★★★☆☆

<Review by: Sailesh Ghelani>

 

Directed by Vidhu Vinod Chopra. Anton Yelchin, Chris Marquette, Vincent D’Onofrio, Sean Patrick Flanery, Maria Valverde, Thomas Jane

When you hear James Cameron and Alfonso Cuarón praising a film in what looks like an advertisement you wonder how good the film really is. It’s also not a good sign when Hollywood blatantly bows down before powerhouse conglomerates like Reliance. 

 

First of all I think it’s a great achievement for an Indian filmmaker to be making a film in Hollywood and Broken Horses isn’t a bad film per se. It’s just extremely bizarre and self-involved. Most of the actors are all solid giving good performances but the plot and dialogue are so over-the-top at times that you’re never truly connected to what’s going on.

The look of Broken Horses reminded me of an 80s film, which isn’t bad; but not necessarily a good 80s film. Buddy’s (Henry Shotwell) Sheriff dad (Thomas Jane) is shot right before his eyes and he must tell his younger violin-playing brother Jakey the horrible news. The local underworld kingpin Julius Hench (Vincent D’Onofrio) makes Buddy believe that he knows who killed his dad and convinces him to go take revenge on the man. Thus starts Buddy’s career as a hit man for Hench so that he can take care of his little brother and build him a ranch of his own someday.

 

That was  ‘15 years ago’ and you cut to present day and Jakey (Anton Yelchin) is a professional violinst living with his fiance Vittoria (Maria Valverde) in New York. Buddy (Chris Marquette), now grown up with a haircut and portrayed to have a mental disorder wants Jakey to come home and see the wedding gift he has for him. Guilt-ridden that he has hardly visited his caretaker brother, Jakey heads off into a weird roller-coaster ride where he’s almost killed but ends up killing his attacker.

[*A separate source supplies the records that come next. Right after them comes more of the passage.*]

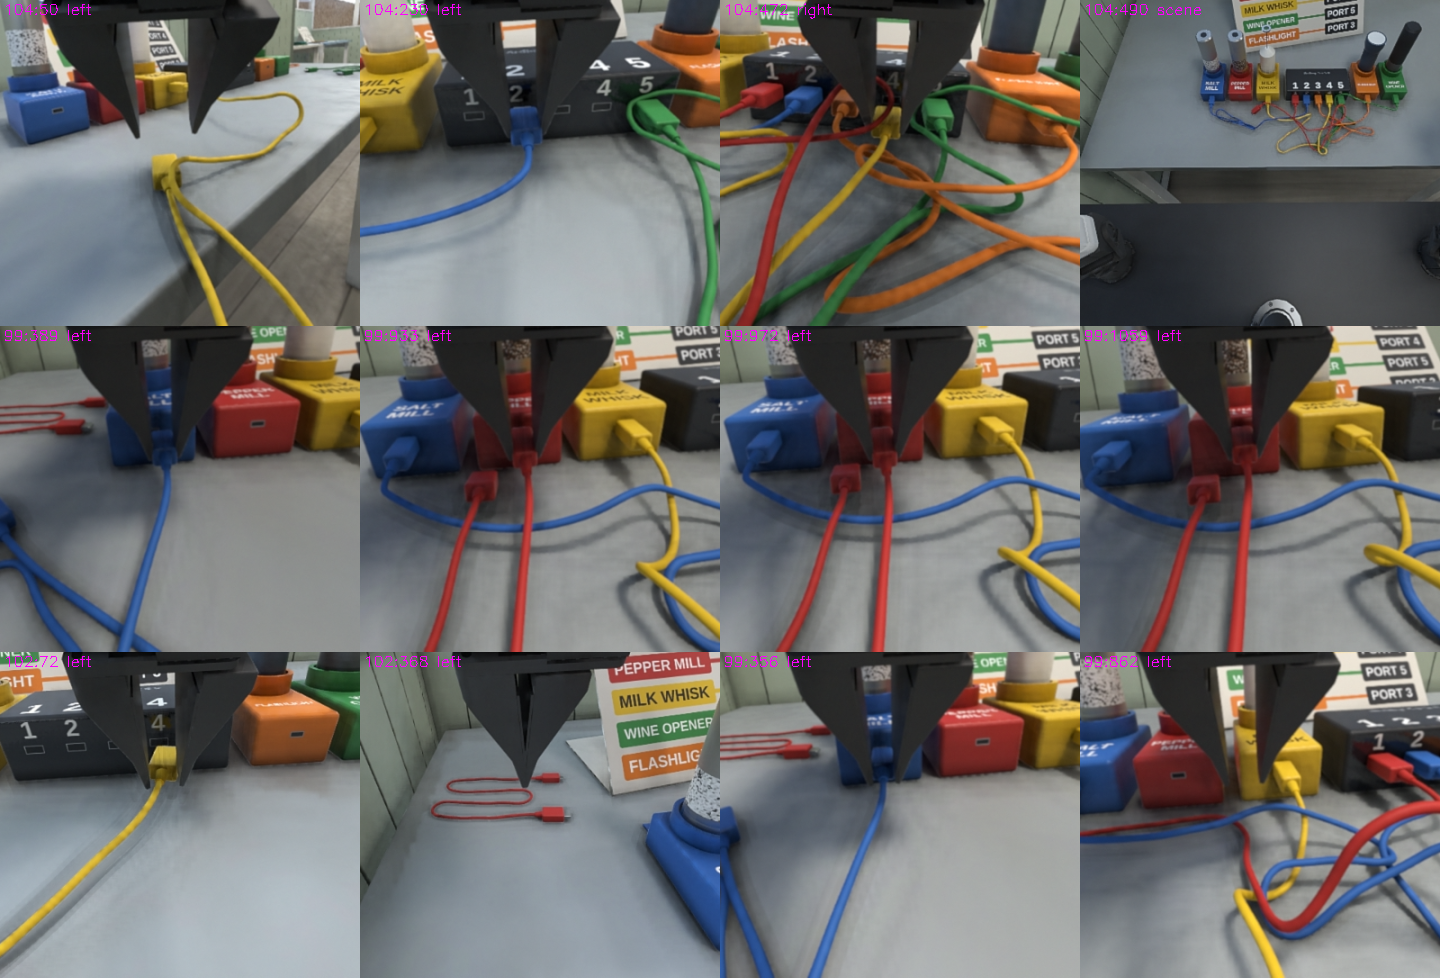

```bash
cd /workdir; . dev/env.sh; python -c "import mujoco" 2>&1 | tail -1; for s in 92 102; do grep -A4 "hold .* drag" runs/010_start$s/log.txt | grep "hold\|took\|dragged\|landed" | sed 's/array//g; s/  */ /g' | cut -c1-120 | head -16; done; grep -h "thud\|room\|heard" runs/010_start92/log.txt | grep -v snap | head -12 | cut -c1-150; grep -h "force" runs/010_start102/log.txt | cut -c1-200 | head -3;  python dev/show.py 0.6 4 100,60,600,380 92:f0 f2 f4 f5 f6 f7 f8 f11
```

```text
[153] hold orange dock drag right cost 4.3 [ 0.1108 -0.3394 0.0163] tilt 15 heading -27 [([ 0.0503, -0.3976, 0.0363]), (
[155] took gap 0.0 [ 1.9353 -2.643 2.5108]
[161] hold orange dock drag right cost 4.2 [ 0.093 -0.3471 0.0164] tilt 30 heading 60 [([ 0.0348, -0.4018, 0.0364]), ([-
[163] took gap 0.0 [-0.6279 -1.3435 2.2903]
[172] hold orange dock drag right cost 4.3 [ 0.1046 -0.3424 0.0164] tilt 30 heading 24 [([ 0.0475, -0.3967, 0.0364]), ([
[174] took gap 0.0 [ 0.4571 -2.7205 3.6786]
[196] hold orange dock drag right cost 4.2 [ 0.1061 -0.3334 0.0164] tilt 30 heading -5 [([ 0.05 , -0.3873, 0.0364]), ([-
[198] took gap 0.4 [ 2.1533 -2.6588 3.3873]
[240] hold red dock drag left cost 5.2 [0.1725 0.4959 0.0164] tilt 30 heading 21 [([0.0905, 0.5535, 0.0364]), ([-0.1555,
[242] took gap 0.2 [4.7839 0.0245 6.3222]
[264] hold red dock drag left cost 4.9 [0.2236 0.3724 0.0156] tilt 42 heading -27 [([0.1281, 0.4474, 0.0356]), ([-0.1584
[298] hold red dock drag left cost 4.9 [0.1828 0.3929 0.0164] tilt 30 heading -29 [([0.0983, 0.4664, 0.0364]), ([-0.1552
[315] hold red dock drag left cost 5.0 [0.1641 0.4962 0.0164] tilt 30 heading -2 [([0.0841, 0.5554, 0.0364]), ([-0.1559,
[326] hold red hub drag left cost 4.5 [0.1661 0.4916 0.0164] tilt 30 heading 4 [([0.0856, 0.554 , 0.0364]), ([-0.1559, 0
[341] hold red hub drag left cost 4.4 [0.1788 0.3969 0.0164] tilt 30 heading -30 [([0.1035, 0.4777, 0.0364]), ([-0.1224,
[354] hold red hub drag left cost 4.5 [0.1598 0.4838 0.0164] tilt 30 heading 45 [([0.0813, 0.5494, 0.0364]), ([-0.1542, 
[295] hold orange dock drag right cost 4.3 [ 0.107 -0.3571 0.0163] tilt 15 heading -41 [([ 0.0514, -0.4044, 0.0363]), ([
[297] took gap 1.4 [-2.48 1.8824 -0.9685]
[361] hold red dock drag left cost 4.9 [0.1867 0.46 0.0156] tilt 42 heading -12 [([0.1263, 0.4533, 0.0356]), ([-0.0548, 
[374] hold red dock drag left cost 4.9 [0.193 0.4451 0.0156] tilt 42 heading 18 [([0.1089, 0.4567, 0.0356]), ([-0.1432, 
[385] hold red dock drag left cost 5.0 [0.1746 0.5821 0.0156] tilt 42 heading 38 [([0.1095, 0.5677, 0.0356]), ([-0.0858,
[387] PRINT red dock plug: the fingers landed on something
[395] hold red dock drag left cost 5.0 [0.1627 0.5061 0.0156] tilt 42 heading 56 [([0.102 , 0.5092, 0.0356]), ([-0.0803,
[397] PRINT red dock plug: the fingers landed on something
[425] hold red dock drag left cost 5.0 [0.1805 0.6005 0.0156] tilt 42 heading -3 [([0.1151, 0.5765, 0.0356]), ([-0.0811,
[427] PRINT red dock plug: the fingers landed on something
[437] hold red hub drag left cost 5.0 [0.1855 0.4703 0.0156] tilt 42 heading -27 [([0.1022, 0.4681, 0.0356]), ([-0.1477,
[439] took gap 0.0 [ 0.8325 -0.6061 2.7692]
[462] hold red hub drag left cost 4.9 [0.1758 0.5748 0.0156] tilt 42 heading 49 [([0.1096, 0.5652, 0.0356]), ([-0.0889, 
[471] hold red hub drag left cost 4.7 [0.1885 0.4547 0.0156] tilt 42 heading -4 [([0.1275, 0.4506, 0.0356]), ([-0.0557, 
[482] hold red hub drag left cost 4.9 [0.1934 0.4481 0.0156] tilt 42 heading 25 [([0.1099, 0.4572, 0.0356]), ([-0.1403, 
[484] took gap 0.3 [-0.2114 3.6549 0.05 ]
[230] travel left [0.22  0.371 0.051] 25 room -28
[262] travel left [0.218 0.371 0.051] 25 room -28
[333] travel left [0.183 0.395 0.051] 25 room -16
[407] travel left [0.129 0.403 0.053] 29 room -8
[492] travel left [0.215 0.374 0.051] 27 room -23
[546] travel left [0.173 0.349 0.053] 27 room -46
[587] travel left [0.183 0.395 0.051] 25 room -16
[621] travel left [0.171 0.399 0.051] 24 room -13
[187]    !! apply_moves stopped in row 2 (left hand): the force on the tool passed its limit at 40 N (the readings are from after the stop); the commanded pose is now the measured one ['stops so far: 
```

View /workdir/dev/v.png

He finds his old violin teacher Ignacio (Sean Patrick Flanery) living in a dump, his legs cut off as he wheels around on a motorised chair. There’s a can of fire in the centre of his room to ‘ward off’ Hench who is afraid of fire. This is ostensibly because his wife and son were burnt alive. By him! So he is afraid of candles too… borderline psychotic stuff this.

 

Buddy sometimes has the innocence of a child and at others brutally kills a man with his bare hands. Hench manipulates him but then you wonder why Jakey has never realised this in all those years and tried to get Buddy out of that situation.

It all seems exceedingly bizarre. At one point you have to believe that Jakey knows nothing about this dark side of Buddy’s life but within no time Jakey suddenly is in league with Hench’s arch nemesis.

 

Broken Horses is suitably twisted to keep you engaged but you’re left wondering what is going on, what are the motivations here and have the storytellers really given us enough background into the brothers’ lives to make us care for their relationship.